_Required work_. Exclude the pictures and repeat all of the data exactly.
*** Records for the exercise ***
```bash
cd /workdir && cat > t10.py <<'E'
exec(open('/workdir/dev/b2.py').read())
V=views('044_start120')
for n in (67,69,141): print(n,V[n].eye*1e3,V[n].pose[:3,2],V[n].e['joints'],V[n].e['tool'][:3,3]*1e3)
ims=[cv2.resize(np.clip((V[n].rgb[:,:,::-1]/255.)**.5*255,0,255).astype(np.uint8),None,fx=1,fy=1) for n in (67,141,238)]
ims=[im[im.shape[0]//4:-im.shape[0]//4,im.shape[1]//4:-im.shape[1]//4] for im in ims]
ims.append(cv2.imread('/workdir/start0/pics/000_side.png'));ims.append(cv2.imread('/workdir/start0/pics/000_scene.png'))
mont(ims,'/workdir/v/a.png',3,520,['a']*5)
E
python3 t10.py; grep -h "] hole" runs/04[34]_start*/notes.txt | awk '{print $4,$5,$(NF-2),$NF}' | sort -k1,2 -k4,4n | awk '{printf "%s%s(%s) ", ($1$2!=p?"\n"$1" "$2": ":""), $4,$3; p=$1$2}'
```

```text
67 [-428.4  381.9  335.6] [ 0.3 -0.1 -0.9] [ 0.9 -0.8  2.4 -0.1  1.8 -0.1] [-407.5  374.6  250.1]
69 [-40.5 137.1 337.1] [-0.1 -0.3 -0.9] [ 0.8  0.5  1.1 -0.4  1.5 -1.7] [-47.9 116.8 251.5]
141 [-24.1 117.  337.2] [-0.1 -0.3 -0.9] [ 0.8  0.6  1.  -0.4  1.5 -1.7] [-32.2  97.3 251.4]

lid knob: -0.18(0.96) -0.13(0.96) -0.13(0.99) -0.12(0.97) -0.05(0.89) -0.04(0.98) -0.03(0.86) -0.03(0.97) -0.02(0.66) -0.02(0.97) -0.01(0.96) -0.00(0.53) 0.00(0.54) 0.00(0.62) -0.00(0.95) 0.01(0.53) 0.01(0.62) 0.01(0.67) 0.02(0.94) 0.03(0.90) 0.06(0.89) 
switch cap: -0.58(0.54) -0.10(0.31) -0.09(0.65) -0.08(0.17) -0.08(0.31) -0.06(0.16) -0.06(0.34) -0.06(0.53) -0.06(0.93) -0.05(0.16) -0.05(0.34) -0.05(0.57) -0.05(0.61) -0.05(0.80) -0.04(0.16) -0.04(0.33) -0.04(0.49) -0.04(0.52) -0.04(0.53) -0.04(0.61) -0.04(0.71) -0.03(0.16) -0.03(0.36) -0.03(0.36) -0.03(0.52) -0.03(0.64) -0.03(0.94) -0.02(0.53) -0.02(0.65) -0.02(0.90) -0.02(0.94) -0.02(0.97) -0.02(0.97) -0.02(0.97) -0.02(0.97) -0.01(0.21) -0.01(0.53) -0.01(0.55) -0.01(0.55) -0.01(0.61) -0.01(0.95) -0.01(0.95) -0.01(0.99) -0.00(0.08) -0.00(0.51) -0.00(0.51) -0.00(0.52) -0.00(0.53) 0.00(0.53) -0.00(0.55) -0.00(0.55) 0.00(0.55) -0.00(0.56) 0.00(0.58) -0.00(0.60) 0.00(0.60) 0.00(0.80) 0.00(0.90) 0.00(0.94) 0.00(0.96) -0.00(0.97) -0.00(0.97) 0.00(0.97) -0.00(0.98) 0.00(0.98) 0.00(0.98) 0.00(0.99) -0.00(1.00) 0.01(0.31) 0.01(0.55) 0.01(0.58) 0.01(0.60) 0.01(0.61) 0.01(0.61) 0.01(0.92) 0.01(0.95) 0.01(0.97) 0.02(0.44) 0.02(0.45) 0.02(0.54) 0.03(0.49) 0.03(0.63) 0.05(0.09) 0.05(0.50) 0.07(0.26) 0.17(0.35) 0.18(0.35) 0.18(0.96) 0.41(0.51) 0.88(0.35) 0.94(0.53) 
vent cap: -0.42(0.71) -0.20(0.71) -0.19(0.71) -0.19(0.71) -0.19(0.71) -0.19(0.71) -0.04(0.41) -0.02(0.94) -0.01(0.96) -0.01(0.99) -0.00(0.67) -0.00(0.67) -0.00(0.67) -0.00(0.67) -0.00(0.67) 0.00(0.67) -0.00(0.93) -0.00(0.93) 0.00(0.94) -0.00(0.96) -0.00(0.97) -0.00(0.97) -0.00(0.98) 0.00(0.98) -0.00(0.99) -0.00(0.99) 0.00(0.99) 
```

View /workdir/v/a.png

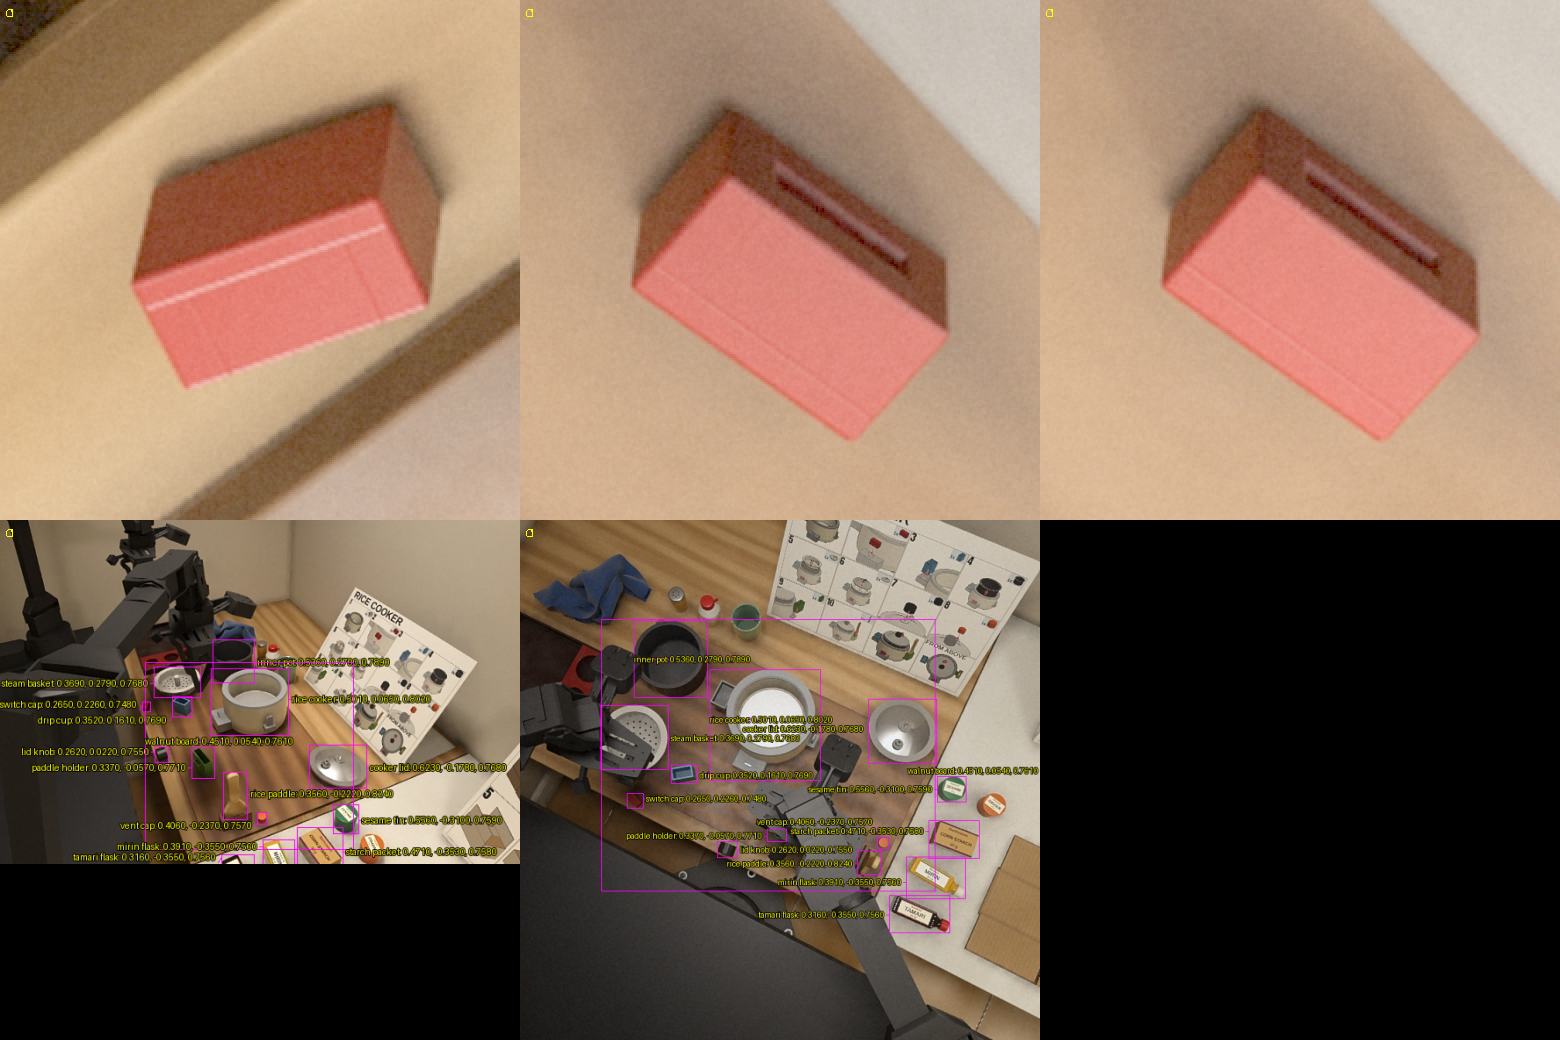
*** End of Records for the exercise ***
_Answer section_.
```bash
cd /workdir && cat > t10.py <<'E'
exec(open('/workdir/dev/b2.py').read())
V=views('044_start120')
for n in (67,69,141): print(n,V[n].eye*1e3,V[n].pose[:3,2],V[n].e['joints'],V[n].e['tool'][:3,3]*1e3)
ims=[cv2.resize(np.clip((V[n].rgb[:,:,::-1]/255.)**.5*255,0,255).astype(np.uint8),None,fx=1,fy=1) for n in (67,141,238)]
ims=[im[im.shape[0]//4:-im.shape[0]//4,im.shape[1]//4:-im.shape[1]//4] for im in ims]
ims.append(cv2.imread('/workdir/start0/pics/000_side.png'));ims.append(cv2.imread('/workdir/start0/pics/000_scene.png'))
mont(ims,'/workdir/v/a.png',3,520,['a']*5)
E
python3 t10.py; grep -h "] hole" runs/04[34]_start*/notes.txt | awk '{print $4,$5,$(NF-2),$NF}' | sort -k1,2 -k4,4n | awk '{printf "%s%s(%s) ", ($1$2!=p?"\n"$1" "$2": ":""), $4,$3; p=$1$2}'
```

```text
67 [-428.4  381.9  335.6] [ 0.3 -0.1 -0.9] [ 0.9 -0.8  2.4 -0.1  1.8 -0.1] [-407.5  374.6  250.1]
69 [-40.5 137.1 337.1] [-0.1 -0.3 -0.9] [ 0.8  0.5  1.1 -0.4  1.5 -1.7] [-47.9 116.8 251.5]
141 [-24.1 117.  337.2] [-0.1 -0.3 -0.9] [ 0.8  0.6  1.  -0.4  1.5 -1.7] [-32.2  97.3 251.4]

lid knob: -0.18(0.96) -0.13(0.96) -0.13(0.99) -0.12(0.97) -0.05(0.89) -0.04(0.98) -0.03(0.86) -0.03(0.97) -0.02(0.66) -0.02(0.97) -0.01(0.96) -0.00(0.53) 0.00(0.54) 0.00(0.62) -0.00(0.95) 0.01(0.53) 0.01(0.62) 0.01(0.67) 0.02(0.94) 0.03(0.90) 0.06(0.89) 
switch cap: -0.58(0.54) -0.10(0.31) -0.09(0.65) -0.08(0.17) -0.08(0.31) -0.06(0.16) -0.06(0.34) -0.06(0.53) -0.06(0.93) -0.05(0.16) -0.05(0.34) -0.05(0.57) -0.05(0.61) -0.05(0.80) -0.04(0.16) -0.04(0.33) -0.04(0.49) -0.04(0.52) -0.04(0.53) -0.04(0.61) -0.04(0.71) -0.03(0.16) -0.03(0.36) -0.03(0.36) -0.03(0.52) -0.03(0.64) -0.03(0.94) -0.02(0.53) -0.02(0.65) -0.02(0.90) -0.02(0.94) -0.02(0.97) -0.02(0.97) -0.02(0.97) -0.02(0.97) -0.01(0.21) -0.01(0.53) -0.01(0.55) -0.01(0.55) -0.01(0.61) -0.01(0.95) -0.01(0.95) -0.01(0.99) -0.00(0.08) -0.00(0.51) -0.00(0.51) -0.00(0.52) -0.00(0.53) 0.00(0.53) -0.00(0.55) -0.00(0.55) 0.00(0.55) -0.00(0.56) 0.00(0.58) -0.00(0.60) 0.00(0.60) 0.00(0.80) 0.00(0.90) 0.00(0.94) 0.00(0.96) -0.00(0.97) -0.00(0.97) 0.00(0.97) -0.00(0.98) 0.00(0.98) 0.00(0.98) 0.00(0.99) -0.00(1.00) 0.01(0.31) 0.01(0.55) 0.01(0.58) 0.01(0.60) 0.01(0.61) 0.01(0.61) 0.01(0.92) 0.01(0.95) 0.01(0.97) 0.02(0.44) 0.02(0.45) 0.02(0.54) 0.03(0.49) 0.03(0.63) 0.05(0.09) 0.05(0.50) 0.07(0.26) 0.17(0.35) 0.18(0.35) 0.18(0.96) 0.41(0.51) 0.88(0.35) 0.94(0.53) 
vent cap: -0.42(0.71) -0.20(0.71) -0.19(0.71) -0.19(0.71) -0.19(0.71) -0.19(0.71) -0.04(0.41) -0.02(0.94) -0.01(0.96) -0.01(0.99) -0.00(0.67) -0.00(0.67) -0.00(0.67) -0.00(0.67) -0.00(0.67) 0.00(0.67) -0.00(0.93) -0.00(0.93) 0.00(0.94) -0.00(0.96) -0.00(0.97) -0.00(0.97) -0.00(0.98) 0.00(0.98) -0.00(0.99) -0.00(0.99) 0.00(0.99) 
```

View /workdir/v/a.png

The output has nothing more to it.